With the grease trick the piston should be UP.That's all the geometry you need to Know.
Comments?.......
Respectfully yours,
Al Mason
 

am99ey

Gold Level Sponsor
Thought about this too. But was never really confonted with it (yet).

What about a chain wrench tool like this.
I use one with a soft belt for removing the oil filters.
Any experience ou there?

Andy
 

skywords

Donation Time
I personally have used the rope trick with no ill results on auto and aircraft engines. If that is a no no then please share with us what is the better way.
 

skywords

Donation Time
In conjuction with my starter post. I was at the bus yard late Friday night when the starter finally shot craps and had to push start the car alone. I was wishing I had the crank. I know Jan you hate that pulley nut but I would have given another kind of nut to have it Friday. :rolleyes:
 

RootesRich

Donation Time
I personally have used the rope trick with no ill results on auto and aircraft engines. If that is a no no then please share with us what is the better way.

The key to the rope trick boils down to the level of experience of the mechanic. The Forum is comprised of all mechanical abilities and this is not a tip for the inexperienced as one can easily damage an engine if not done properly and the piston is not "locked" in the correct position to minimize stress.

That said, I've perfomed the rope trick on a couple of m/c engines with success, but I pulled the radiator and used a strap wrench on my Holbay engine.
 

RootesRacer

Donation Time
If you do the rope trick right it will work everytime.First of all the piston has to be down or you can not even feed the line into the combustion chamber. Feed as much line as you can and then turn the motor with the crank bolt.The line will stop the piston.Now tighten your bolt,back up the engine and you are done.Simple one man job.Surely someone else who has turned a wrench has done this.I did not invent this method.It was taught to me somewhere done the line. I knew I would hear from the best of the best.I'm not telling anyone what to do.I'm just telling everyone I did it and it worked everytime.
I'm waiting for some reponse on the grease gun trick for freeing up frozen engines....I choose grease over gunpower.
With the grease trick the piston should be UP.That's all the geometry you need to Know.
Comments?.......
Respectfully yours,
Al Mason

Al,

You are not getting it.


The force on the rod is related to the vertical vector, which is dependant on the crank angle of the rod when the piston locks.
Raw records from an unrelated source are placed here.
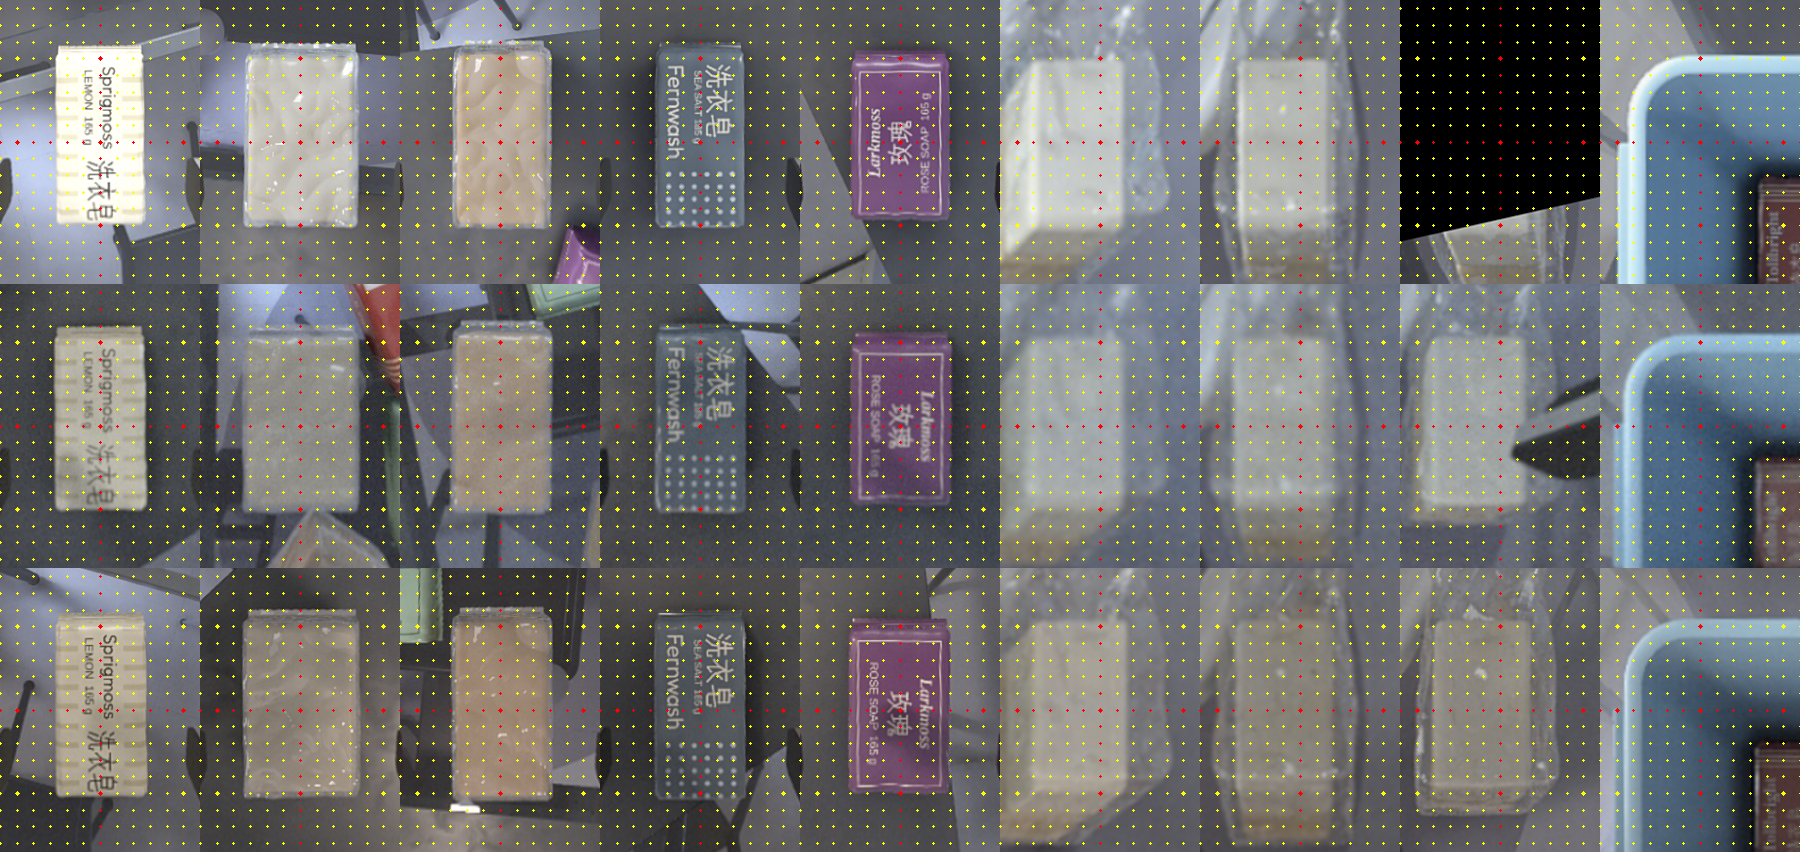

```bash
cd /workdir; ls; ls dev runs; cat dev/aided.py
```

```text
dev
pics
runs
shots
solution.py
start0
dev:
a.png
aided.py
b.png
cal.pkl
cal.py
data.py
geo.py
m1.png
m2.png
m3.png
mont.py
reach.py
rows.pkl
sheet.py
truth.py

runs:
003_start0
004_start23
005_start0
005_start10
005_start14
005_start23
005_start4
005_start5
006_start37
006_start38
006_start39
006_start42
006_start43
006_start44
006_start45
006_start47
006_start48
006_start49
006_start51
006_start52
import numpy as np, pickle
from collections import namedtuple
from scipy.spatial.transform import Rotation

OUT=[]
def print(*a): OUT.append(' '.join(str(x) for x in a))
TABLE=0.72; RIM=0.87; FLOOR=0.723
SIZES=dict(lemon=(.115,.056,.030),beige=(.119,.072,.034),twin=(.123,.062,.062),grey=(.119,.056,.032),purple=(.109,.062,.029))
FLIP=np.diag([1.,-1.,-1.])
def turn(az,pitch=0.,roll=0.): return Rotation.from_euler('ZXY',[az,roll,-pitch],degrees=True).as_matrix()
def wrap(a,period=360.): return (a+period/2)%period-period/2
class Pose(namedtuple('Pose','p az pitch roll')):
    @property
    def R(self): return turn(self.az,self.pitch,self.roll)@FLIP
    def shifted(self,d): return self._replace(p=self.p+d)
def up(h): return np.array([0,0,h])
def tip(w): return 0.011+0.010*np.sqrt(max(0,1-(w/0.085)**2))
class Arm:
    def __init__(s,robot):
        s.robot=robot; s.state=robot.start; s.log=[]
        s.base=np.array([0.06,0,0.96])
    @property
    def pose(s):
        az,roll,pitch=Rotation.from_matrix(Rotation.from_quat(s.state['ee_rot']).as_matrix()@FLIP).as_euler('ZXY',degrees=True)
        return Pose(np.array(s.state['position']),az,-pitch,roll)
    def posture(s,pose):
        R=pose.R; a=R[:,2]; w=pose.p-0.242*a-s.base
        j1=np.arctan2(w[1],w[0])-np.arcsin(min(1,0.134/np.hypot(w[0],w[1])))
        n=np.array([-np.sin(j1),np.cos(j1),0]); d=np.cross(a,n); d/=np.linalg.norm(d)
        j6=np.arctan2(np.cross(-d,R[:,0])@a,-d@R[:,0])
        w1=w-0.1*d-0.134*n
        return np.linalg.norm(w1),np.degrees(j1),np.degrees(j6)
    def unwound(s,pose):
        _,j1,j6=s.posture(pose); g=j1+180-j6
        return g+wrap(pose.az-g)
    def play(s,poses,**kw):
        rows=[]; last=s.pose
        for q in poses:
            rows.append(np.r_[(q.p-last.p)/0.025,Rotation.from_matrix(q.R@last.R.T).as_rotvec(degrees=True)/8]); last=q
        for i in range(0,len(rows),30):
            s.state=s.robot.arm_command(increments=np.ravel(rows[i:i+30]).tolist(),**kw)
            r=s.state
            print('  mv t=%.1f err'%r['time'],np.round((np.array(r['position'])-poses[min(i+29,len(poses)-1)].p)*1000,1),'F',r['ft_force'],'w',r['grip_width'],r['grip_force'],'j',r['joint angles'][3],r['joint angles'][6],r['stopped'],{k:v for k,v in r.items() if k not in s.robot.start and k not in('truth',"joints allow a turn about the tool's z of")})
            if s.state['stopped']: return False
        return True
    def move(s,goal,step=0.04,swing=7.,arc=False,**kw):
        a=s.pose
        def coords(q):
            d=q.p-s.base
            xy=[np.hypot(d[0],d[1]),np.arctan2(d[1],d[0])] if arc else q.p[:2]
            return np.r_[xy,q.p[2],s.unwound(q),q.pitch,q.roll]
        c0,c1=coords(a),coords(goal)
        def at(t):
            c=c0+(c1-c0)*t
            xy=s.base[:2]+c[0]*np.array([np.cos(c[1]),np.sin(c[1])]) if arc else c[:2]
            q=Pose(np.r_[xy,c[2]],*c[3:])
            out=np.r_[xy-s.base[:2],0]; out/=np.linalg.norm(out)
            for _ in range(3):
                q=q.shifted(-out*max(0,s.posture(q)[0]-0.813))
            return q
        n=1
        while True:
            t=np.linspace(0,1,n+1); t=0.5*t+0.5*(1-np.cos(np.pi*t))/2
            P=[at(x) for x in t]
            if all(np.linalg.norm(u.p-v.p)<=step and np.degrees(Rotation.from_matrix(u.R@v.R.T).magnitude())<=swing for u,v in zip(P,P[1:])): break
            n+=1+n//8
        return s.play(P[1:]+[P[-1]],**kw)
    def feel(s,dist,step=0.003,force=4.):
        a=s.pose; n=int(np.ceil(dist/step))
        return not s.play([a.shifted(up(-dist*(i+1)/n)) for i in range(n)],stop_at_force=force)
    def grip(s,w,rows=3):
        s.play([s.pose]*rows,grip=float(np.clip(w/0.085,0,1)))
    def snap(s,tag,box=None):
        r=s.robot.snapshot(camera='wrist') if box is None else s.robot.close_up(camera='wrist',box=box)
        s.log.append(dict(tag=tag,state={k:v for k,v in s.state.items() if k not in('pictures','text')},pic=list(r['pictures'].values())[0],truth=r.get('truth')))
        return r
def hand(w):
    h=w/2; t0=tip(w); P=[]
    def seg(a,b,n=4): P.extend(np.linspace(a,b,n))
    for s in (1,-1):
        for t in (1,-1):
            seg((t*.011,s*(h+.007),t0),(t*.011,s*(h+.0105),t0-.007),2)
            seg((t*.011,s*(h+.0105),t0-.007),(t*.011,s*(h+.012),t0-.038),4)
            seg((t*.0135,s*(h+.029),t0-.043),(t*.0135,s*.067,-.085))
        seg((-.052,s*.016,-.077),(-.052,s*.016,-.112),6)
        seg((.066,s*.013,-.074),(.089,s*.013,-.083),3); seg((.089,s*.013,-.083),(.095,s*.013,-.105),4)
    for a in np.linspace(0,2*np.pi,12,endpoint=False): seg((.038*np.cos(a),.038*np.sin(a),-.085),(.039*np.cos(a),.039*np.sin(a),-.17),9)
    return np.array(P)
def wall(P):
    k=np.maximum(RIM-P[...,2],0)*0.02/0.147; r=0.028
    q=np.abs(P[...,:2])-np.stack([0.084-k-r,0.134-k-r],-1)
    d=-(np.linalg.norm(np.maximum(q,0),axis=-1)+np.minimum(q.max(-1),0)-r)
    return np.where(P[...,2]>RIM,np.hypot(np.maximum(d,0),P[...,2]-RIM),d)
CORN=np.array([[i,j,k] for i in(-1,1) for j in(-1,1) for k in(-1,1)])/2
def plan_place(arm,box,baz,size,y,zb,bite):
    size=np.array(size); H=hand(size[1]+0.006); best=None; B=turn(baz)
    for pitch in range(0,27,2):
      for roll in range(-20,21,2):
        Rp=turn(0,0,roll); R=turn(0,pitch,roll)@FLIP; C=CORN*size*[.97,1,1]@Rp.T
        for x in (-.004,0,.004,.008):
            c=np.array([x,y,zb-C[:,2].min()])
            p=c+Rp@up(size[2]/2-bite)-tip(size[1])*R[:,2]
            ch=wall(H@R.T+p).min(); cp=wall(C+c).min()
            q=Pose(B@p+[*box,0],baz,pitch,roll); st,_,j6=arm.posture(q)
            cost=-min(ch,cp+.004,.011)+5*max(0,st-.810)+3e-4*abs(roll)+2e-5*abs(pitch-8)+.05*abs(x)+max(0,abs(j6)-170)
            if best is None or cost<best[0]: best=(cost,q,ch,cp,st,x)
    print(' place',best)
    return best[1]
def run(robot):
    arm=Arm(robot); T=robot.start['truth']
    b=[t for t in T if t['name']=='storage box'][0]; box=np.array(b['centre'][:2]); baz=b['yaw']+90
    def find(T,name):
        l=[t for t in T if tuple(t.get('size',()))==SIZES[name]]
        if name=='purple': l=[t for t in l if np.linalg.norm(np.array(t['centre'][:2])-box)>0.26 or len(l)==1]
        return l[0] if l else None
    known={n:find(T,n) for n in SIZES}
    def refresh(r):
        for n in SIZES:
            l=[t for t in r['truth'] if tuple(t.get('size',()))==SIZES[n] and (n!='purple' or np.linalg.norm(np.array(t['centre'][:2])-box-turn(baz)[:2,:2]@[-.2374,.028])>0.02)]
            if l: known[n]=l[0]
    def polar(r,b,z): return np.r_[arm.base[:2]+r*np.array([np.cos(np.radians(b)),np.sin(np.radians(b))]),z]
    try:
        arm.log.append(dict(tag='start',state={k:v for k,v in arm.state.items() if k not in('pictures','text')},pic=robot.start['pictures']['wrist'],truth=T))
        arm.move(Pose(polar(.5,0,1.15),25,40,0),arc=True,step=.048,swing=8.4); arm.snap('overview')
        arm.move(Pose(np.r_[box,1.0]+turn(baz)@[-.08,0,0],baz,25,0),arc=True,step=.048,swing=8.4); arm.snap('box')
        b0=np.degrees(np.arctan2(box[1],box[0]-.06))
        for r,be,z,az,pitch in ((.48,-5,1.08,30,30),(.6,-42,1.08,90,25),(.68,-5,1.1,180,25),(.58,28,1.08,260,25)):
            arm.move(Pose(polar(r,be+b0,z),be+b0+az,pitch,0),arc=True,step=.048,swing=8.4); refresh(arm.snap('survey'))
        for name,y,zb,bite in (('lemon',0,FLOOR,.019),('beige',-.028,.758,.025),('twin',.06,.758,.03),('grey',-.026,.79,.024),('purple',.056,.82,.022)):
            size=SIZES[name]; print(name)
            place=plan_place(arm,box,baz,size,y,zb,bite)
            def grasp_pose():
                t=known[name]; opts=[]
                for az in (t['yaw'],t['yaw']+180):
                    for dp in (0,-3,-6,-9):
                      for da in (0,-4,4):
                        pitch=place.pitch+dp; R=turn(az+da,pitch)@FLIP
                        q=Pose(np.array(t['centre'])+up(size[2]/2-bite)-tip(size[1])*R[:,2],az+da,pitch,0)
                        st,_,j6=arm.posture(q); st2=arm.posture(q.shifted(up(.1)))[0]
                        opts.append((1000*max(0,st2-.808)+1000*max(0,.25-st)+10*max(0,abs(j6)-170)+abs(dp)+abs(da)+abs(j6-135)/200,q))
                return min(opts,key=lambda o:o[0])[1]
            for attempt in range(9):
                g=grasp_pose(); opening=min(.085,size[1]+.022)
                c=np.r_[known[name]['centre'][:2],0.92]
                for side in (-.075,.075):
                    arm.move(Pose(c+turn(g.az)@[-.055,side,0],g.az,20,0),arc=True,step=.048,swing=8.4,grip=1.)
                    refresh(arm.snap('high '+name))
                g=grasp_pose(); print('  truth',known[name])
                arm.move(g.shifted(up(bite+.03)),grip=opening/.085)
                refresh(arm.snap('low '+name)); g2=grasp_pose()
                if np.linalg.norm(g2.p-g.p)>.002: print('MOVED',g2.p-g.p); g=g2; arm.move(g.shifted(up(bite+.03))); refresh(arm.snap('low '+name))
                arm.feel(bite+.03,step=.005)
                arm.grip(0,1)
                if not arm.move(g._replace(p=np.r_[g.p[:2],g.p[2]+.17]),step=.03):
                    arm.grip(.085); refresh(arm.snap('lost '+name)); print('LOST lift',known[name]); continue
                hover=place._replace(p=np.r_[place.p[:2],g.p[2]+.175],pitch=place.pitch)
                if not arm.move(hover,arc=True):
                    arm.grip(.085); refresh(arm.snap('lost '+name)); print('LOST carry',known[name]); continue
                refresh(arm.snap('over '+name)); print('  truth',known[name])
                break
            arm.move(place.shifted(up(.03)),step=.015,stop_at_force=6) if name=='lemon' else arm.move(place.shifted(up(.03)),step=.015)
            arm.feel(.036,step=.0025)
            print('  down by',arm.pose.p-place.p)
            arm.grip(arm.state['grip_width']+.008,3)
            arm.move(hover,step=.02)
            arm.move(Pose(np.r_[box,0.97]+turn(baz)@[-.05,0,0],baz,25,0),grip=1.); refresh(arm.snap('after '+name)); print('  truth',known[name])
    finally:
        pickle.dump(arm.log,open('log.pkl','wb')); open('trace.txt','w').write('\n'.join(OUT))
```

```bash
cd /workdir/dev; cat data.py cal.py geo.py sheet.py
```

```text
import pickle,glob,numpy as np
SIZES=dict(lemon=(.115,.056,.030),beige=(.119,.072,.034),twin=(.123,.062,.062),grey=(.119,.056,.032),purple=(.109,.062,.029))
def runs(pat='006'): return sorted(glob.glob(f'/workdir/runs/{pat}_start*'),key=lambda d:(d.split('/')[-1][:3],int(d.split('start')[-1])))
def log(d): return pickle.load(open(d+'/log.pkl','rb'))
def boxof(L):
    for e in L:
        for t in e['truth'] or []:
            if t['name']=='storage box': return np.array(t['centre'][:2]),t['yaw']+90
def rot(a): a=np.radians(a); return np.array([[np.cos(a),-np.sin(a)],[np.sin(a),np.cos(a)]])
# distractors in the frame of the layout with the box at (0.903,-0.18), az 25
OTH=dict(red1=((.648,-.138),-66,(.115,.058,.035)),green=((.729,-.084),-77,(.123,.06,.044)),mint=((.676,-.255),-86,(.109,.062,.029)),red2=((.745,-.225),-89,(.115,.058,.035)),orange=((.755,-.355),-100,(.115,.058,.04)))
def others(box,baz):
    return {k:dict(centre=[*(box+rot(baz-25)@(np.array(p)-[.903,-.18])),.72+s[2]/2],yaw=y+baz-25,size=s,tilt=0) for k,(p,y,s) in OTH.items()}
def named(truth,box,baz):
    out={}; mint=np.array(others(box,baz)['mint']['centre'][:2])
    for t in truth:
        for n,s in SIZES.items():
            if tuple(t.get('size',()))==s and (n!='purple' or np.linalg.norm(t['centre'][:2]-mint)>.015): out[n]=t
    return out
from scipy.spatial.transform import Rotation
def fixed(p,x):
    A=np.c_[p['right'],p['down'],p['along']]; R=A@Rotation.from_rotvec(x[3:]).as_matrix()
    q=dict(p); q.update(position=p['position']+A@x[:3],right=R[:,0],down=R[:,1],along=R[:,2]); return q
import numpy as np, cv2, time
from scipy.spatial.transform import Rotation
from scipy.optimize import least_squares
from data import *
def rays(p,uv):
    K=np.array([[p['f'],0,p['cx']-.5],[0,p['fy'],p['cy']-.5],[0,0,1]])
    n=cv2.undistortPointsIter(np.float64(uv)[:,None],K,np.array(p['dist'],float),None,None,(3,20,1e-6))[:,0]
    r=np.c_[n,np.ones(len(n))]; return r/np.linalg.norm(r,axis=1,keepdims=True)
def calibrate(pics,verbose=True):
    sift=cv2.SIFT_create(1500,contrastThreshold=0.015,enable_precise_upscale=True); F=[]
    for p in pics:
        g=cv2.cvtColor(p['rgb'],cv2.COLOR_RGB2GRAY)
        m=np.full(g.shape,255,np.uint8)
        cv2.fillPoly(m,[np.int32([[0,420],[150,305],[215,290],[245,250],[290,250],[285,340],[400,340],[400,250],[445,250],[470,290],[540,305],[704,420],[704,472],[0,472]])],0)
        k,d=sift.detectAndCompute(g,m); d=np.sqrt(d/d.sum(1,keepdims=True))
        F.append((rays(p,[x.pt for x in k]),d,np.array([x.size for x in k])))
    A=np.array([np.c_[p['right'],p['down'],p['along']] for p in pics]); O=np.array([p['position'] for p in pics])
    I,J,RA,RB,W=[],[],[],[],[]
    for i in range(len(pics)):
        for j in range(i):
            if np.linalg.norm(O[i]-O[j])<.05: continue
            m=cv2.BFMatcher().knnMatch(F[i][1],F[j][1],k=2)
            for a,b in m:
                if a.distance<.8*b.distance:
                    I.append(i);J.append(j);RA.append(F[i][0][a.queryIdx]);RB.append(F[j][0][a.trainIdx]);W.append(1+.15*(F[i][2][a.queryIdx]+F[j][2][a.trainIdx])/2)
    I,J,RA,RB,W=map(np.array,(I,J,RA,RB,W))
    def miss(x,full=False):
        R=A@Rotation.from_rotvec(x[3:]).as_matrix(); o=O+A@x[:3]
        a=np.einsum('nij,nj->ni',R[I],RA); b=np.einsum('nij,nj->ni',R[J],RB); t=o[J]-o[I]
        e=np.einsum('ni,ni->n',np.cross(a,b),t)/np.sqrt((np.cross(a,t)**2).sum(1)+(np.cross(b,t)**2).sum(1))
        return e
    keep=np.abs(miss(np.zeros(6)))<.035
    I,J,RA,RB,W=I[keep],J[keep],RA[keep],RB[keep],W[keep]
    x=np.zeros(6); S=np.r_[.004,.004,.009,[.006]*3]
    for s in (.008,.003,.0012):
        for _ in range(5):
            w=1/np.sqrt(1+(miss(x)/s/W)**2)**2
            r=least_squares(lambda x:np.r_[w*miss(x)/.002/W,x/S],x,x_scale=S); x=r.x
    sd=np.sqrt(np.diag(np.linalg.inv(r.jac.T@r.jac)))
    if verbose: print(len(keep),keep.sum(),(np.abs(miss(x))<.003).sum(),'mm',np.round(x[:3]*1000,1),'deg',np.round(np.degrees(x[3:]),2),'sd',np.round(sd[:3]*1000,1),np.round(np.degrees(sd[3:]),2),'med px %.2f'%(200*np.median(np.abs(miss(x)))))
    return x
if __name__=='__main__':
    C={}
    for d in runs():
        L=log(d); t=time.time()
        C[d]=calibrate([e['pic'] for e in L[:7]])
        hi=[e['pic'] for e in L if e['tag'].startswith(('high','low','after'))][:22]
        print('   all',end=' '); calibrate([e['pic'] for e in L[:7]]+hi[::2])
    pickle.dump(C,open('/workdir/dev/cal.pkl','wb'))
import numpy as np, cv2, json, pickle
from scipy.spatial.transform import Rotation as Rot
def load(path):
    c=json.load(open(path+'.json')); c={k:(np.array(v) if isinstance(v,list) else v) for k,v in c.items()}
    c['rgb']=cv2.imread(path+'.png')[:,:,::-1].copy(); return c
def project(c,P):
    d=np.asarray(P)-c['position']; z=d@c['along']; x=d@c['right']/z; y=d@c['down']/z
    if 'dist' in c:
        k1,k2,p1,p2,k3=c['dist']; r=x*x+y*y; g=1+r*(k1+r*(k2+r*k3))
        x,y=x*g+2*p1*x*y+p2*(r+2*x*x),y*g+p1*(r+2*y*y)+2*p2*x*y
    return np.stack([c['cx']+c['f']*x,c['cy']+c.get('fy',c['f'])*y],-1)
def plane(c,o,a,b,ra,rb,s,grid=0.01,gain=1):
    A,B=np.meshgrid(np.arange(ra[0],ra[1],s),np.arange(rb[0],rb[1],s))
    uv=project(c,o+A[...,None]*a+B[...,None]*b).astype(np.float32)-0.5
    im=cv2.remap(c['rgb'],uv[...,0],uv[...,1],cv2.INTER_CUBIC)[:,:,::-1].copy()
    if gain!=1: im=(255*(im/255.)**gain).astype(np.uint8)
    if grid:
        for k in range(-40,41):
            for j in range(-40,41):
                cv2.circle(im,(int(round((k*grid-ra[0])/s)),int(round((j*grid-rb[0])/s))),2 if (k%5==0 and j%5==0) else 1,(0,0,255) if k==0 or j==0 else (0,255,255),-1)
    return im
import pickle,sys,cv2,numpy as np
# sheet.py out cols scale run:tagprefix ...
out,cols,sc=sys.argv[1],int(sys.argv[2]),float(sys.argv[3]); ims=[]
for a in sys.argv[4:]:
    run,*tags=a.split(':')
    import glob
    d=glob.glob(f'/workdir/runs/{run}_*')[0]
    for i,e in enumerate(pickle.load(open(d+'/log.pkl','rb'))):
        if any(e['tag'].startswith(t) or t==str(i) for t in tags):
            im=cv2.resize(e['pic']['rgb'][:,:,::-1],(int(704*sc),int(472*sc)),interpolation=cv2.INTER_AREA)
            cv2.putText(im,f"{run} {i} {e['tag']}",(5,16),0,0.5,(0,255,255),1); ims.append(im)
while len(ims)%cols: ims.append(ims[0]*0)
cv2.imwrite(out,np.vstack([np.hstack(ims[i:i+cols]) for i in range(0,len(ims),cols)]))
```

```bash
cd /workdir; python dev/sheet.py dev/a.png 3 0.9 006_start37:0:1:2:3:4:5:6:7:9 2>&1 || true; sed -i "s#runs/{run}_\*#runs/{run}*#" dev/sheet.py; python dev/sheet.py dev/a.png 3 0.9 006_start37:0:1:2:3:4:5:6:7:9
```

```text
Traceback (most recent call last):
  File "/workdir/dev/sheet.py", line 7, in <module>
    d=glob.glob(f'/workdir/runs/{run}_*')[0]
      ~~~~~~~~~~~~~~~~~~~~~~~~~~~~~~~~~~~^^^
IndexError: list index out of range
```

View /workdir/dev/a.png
Even with the crank throws at 90 degrees, your 100 lb/ft of torque is greater at the piston since the rods are NOT infinitely long. As the rod to piston angle (theta) approaches zero degrees, the force approaches infinity (tangent of theta).
 
D

Dr.NO 007

Master Mechanic

The simplicity, the logic, the beauty of it all !! After listening to Rick Barter & Rich Vose I feel ready to nominate Al Mason as "Master Mechanic of the month". Each month another experienced Alpine mech. or maybe Al again can teach, share something "top-gun" for all of us beginners / apprentices on the forum and win the award "Master Mechanic".

As for the frozen engine trick (the piston should be UP) - if the engine is frozen it will not turn, so I guess by powers of deduction you would have to check / feel in each of the four cylinders for the piston near the top and select that one and put the spark plugs back into the other three ? I tried the gun powder method and over loaded the cylinder "combustion" chamber !!
Everything loosened up - BAMM all over -- new poster "Series II parts car available":D:D:D just kidding!